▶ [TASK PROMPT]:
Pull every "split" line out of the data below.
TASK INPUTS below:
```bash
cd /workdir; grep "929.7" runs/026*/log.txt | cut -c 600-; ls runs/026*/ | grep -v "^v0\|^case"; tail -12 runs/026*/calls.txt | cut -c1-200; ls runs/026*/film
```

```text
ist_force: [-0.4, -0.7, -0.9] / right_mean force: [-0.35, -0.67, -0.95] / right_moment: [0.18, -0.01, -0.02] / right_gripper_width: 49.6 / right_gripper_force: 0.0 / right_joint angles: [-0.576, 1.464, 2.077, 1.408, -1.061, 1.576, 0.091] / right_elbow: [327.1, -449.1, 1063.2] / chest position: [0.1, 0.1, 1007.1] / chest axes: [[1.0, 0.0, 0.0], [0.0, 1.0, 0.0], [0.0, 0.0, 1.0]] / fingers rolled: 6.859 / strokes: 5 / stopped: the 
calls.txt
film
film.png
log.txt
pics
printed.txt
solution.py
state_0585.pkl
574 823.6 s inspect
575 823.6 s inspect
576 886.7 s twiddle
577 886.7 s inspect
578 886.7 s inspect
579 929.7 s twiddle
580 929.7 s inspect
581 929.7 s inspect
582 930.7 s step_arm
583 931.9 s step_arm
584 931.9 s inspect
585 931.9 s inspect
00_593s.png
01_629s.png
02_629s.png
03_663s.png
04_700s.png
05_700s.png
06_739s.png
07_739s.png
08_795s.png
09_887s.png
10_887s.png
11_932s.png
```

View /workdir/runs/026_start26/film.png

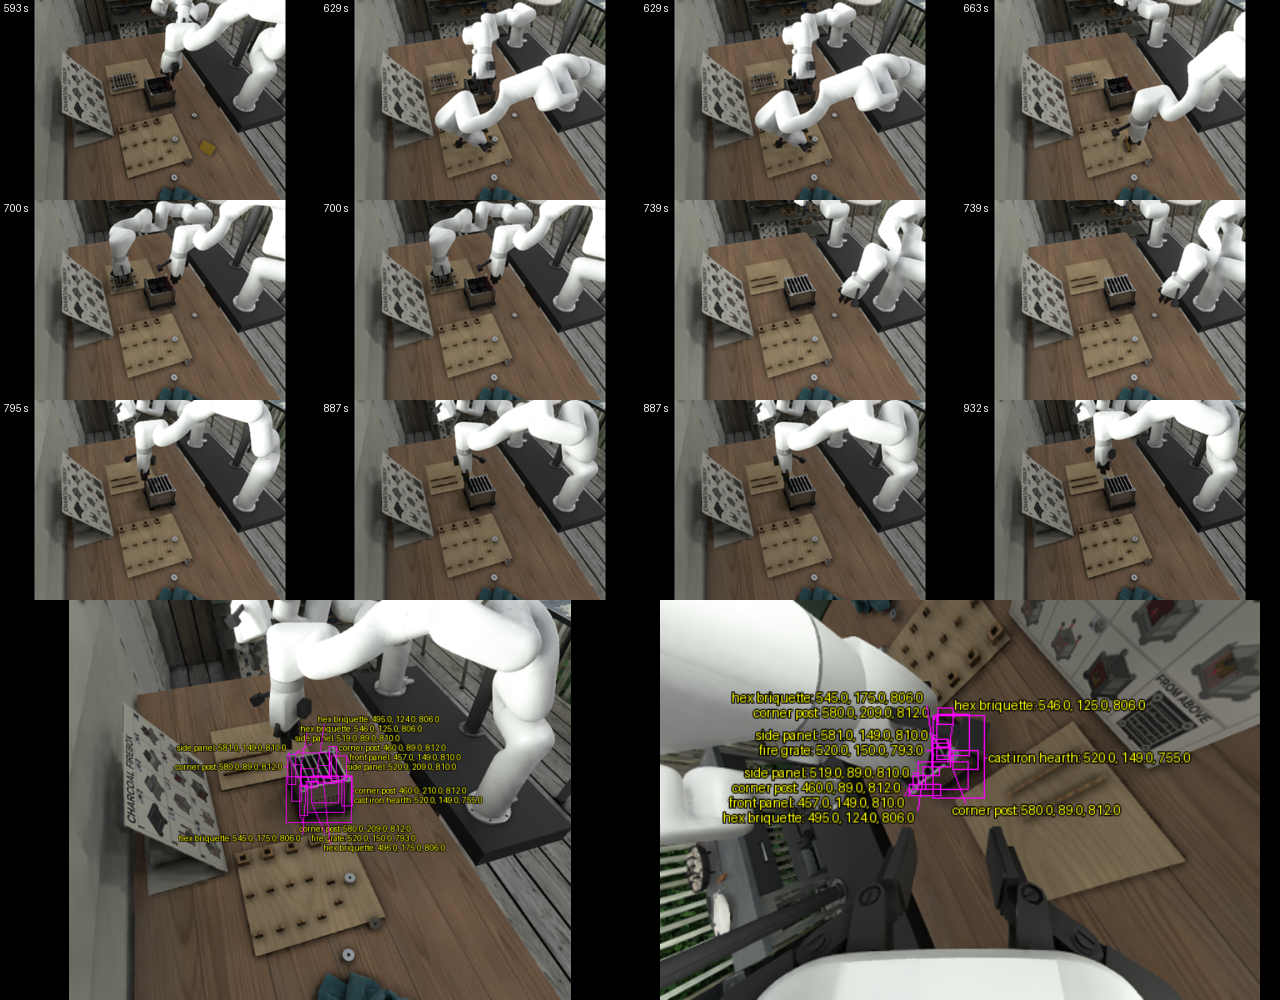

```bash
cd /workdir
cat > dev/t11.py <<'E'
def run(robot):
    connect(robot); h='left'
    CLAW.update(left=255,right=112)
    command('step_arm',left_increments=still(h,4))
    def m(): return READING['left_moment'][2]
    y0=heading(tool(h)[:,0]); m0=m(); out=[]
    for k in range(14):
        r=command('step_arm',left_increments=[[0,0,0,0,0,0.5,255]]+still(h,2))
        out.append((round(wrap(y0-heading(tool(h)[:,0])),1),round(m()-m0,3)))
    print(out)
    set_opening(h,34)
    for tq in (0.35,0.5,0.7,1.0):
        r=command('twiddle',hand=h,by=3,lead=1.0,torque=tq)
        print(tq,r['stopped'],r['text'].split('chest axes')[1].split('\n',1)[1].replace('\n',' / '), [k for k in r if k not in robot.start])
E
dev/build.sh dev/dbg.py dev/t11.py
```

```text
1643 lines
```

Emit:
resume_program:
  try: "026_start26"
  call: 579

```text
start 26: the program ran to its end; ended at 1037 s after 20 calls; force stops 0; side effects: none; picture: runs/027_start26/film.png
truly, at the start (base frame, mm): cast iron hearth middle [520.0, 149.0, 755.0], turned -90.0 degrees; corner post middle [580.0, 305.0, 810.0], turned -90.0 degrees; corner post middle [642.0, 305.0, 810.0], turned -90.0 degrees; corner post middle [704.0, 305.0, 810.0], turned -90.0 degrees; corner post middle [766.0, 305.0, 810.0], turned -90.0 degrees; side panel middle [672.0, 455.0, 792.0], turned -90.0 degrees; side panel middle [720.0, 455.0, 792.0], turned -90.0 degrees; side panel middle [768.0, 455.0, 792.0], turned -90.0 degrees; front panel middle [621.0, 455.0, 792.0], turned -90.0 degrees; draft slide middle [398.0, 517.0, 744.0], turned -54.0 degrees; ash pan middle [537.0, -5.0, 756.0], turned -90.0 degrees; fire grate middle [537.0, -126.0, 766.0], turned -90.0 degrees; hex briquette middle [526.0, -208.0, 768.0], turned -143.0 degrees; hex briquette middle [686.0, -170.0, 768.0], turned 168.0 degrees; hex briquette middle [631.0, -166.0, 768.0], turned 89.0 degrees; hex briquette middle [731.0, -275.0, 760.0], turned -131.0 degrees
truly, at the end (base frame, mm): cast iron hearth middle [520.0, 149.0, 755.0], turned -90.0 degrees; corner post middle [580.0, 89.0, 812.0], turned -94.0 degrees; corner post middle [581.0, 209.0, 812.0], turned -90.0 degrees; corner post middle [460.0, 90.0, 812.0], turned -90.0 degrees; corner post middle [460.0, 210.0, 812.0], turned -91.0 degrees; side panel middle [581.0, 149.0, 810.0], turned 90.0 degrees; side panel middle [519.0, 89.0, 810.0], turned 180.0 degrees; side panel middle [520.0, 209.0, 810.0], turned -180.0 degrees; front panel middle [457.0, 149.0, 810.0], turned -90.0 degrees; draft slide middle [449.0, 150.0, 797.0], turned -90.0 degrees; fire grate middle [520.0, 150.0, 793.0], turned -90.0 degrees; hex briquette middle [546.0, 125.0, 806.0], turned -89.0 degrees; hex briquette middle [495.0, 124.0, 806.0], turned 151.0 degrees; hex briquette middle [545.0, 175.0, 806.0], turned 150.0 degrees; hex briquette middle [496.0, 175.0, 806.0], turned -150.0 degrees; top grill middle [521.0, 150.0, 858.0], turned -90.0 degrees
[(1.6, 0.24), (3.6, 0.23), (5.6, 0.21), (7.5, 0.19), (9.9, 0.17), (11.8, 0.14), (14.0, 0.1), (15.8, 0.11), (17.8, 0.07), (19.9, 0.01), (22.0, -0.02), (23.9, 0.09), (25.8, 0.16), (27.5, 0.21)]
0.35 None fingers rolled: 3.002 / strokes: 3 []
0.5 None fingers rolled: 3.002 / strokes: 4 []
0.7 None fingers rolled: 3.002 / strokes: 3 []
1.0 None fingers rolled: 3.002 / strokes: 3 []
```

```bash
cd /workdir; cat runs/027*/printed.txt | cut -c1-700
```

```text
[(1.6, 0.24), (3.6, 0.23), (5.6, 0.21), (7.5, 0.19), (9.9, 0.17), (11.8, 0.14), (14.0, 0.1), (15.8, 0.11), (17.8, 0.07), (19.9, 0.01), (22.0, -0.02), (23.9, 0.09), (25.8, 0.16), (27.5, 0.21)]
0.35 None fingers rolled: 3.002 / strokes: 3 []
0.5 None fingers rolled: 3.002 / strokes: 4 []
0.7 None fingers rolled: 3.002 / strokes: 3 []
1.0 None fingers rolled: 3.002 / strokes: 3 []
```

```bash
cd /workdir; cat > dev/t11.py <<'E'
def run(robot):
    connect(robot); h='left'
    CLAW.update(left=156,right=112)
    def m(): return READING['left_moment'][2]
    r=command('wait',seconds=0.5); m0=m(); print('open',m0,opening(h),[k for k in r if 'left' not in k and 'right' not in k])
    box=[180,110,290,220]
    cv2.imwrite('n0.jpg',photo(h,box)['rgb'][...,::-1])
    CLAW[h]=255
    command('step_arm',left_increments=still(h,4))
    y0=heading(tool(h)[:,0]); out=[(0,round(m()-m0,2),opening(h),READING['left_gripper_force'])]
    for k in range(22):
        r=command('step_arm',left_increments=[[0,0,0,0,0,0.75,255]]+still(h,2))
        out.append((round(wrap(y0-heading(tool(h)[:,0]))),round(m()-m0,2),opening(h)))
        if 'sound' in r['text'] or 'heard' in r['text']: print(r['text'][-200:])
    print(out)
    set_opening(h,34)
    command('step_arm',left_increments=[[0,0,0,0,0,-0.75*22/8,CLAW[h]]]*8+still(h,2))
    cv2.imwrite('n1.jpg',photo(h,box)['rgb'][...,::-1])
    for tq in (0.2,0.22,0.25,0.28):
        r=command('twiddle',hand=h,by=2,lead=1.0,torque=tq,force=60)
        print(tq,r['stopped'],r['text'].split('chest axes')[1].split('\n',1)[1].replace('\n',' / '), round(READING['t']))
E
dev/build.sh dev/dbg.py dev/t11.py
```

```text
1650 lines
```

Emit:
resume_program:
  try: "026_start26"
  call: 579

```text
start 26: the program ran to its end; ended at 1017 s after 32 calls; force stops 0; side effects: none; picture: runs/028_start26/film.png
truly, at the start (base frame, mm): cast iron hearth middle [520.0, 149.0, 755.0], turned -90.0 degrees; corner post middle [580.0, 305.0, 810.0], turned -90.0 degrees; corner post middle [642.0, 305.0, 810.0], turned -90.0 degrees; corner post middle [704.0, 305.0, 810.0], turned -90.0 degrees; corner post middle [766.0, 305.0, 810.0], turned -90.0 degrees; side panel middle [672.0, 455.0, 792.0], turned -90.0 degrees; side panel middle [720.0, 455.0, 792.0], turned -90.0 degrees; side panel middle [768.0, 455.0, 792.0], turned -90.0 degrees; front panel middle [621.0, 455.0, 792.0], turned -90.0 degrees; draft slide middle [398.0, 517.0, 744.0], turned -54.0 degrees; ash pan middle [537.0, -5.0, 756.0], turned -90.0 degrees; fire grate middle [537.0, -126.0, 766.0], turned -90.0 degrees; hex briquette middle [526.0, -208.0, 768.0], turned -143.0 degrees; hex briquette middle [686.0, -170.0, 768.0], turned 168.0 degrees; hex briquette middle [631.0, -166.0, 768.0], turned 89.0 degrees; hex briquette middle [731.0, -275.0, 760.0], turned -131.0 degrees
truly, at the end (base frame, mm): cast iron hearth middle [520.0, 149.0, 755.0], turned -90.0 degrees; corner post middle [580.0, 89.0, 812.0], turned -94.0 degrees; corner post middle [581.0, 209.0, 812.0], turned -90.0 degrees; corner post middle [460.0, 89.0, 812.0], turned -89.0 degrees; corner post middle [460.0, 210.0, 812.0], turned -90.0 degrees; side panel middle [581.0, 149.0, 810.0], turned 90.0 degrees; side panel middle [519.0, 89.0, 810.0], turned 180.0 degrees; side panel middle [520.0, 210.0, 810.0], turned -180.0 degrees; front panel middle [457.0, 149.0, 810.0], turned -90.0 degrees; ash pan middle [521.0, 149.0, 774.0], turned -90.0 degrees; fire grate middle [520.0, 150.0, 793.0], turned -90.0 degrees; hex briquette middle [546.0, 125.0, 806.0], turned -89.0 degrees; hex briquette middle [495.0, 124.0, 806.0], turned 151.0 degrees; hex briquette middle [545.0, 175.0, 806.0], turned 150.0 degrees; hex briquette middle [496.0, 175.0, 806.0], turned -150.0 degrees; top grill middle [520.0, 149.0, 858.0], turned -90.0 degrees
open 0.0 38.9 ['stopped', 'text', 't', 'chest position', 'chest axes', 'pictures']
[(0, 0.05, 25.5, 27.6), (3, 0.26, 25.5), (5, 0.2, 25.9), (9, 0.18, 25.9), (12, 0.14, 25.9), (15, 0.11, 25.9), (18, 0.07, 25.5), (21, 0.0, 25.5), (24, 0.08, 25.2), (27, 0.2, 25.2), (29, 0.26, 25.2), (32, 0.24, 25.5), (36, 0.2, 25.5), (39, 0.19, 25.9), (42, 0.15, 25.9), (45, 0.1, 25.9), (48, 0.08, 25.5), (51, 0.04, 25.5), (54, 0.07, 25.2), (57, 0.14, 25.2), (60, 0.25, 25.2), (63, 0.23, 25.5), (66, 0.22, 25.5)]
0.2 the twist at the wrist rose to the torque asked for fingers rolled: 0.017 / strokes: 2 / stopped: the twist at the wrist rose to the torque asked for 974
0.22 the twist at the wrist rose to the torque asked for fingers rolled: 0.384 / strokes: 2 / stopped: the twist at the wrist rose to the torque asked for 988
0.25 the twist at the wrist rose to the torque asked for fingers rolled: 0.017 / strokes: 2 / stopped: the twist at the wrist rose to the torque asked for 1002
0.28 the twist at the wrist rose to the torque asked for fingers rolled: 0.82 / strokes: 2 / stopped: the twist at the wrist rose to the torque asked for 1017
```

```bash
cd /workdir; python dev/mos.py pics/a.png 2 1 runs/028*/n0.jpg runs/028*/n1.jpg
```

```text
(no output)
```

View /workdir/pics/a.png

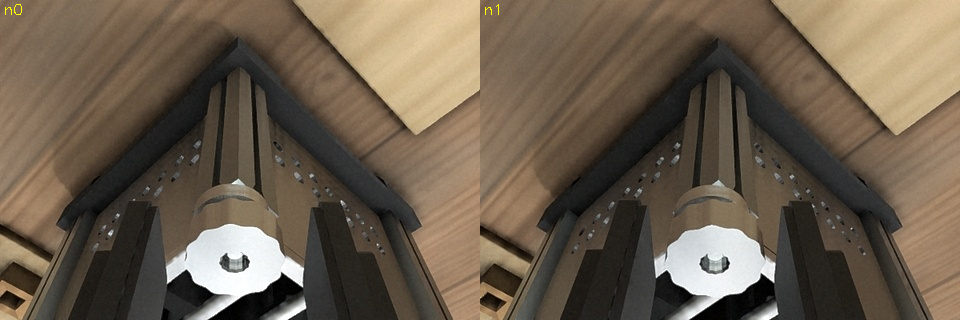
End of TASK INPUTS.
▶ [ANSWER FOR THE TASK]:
        print(tq,r['stopped'],r['text'].split('chest axes')[1].split('\n',1)[1].replace('\n',' / '), [k for k in r if k not in robot.start])
        print(tq,r['stopped'],r['text'].split('chest axes')[1].split('\n',1)[1].replace('\n',' / '), round(READING['t']))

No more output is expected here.